Девушка принялась за работу. Руки переворачивали и жарили, паковали и расправляли – все это с молниеносной быстротой. Эмма вытягивала шею в своем углу, высматривая мать с подносом. Вдруг колени у Эвы задрожали. Она опустилась за столик и с некоторым удивлением уставилась на свою дочь, которая с энтузиазмом пыталась открыть маленький картонный домик. Она искала подарок. От восторженного крика у Эвы заложило уши.

– Мама, у меня Аладдин? – Она подняла фигурку над головой, чтобы все могли ее увидеть.
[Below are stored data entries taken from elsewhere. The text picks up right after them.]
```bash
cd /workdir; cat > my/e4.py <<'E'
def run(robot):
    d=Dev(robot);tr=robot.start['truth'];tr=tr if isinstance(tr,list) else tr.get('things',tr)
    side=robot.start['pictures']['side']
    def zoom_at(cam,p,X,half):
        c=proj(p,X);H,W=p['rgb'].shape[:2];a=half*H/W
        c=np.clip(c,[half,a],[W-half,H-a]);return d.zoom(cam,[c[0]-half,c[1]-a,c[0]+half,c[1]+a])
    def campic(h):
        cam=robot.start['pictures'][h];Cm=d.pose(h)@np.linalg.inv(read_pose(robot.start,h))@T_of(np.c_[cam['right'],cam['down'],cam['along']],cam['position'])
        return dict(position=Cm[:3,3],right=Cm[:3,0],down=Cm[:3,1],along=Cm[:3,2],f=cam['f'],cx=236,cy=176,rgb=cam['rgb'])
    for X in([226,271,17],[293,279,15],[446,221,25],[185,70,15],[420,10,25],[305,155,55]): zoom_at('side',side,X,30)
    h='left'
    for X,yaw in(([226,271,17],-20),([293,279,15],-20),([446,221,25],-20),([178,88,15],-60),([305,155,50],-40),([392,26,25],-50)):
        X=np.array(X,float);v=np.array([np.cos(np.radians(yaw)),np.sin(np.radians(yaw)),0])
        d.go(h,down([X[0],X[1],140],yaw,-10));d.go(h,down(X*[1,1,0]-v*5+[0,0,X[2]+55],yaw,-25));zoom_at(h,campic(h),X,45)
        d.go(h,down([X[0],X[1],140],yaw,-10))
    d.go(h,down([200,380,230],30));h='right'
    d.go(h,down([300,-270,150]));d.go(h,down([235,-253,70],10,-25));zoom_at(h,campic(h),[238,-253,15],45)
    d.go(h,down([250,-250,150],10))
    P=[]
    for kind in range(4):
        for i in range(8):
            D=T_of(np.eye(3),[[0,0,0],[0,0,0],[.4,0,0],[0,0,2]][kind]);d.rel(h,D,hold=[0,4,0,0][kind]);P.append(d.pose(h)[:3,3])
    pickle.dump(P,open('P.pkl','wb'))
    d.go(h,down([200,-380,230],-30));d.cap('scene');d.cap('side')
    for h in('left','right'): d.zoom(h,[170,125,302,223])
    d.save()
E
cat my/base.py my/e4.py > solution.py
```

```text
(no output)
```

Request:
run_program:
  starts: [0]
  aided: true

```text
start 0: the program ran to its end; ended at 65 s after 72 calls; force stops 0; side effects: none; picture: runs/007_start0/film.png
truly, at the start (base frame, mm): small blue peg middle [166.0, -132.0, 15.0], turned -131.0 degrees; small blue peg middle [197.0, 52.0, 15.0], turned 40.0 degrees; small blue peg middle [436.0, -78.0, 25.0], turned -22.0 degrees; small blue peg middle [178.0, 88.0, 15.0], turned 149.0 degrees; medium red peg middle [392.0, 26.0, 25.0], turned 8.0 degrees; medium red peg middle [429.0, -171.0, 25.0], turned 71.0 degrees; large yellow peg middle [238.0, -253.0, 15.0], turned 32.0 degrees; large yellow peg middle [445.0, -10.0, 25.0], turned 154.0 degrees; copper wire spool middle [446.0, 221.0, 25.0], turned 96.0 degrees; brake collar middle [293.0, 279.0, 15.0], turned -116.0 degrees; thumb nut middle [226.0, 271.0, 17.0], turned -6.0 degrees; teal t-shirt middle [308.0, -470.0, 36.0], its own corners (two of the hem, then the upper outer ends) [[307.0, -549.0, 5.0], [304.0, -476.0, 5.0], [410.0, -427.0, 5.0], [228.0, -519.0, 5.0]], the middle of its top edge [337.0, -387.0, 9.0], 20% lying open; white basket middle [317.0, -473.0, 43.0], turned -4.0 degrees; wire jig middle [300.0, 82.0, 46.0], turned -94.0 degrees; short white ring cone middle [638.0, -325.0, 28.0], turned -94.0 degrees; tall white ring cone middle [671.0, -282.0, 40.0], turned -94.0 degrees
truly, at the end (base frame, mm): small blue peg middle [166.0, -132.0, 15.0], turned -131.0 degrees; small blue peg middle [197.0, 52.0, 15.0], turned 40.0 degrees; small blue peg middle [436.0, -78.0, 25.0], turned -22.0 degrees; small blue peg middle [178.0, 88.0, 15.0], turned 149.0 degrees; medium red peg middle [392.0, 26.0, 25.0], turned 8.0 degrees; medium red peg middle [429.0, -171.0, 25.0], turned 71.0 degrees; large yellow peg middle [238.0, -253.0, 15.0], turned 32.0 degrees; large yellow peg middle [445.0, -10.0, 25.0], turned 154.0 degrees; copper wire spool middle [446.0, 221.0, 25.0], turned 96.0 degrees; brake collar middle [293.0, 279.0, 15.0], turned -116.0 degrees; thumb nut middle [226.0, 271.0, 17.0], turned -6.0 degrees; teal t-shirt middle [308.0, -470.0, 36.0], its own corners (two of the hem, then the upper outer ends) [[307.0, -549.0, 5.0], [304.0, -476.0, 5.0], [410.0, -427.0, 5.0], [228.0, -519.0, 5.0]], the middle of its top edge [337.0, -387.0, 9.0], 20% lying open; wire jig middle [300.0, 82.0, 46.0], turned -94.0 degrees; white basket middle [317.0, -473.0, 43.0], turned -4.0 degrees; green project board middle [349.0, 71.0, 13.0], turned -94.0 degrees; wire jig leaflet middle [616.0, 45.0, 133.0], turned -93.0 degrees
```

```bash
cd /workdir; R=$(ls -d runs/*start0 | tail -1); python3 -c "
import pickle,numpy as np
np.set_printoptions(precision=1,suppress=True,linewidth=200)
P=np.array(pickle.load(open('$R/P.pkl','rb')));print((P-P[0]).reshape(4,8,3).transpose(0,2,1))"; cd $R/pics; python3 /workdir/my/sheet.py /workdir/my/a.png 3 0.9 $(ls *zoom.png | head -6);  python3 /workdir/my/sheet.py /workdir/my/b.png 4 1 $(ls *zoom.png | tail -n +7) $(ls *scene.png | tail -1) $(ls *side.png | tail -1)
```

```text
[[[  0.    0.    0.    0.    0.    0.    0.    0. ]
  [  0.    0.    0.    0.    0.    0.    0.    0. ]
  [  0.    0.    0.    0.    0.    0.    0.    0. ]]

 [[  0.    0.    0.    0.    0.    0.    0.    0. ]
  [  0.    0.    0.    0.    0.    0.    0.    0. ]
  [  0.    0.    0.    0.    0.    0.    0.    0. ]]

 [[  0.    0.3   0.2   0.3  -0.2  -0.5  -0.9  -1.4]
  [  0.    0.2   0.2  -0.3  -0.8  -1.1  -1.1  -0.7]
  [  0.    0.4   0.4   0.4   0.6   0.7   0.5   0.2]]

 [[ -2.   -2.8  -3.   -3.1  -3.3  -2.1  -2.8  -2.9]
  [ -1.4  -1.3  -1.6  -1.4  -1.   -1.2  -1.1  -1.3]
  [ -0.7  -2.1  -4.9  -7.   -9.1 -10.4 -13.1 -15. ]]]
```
Многие обернулись и уставились на девочку. Эва спрятала лицо в ладони и всхлипнула.

– Тебе плохо, мамочка?

– Нет, просто нервы. Это скоро пройдет.

– Ты расстроилась из‑за того дяденьки, который умер?

Эва вздрогнула.

– Да, – призналась она. – Я расстроилась из‑за него. Но давай не будем о нем больше говорить. Никогда. Слышишь меня, Эмма? И никому! Потому что это очень грустно.

– А как ты думаешь, у него есть дети?

Эва вытерла лицо рукой. Она уже больше не была уверена в будущем. Она смотрела на курицу, на коричневые кусочки, обжаренные в масле, и чувствовала, что есть их не может. Перед глазами у нее опять появились прежние картины. Она видела их сквозь листву миндального дерева.

– Да, – наконец произнесла она и вытерла лицо еще раз. – Вполне возможно.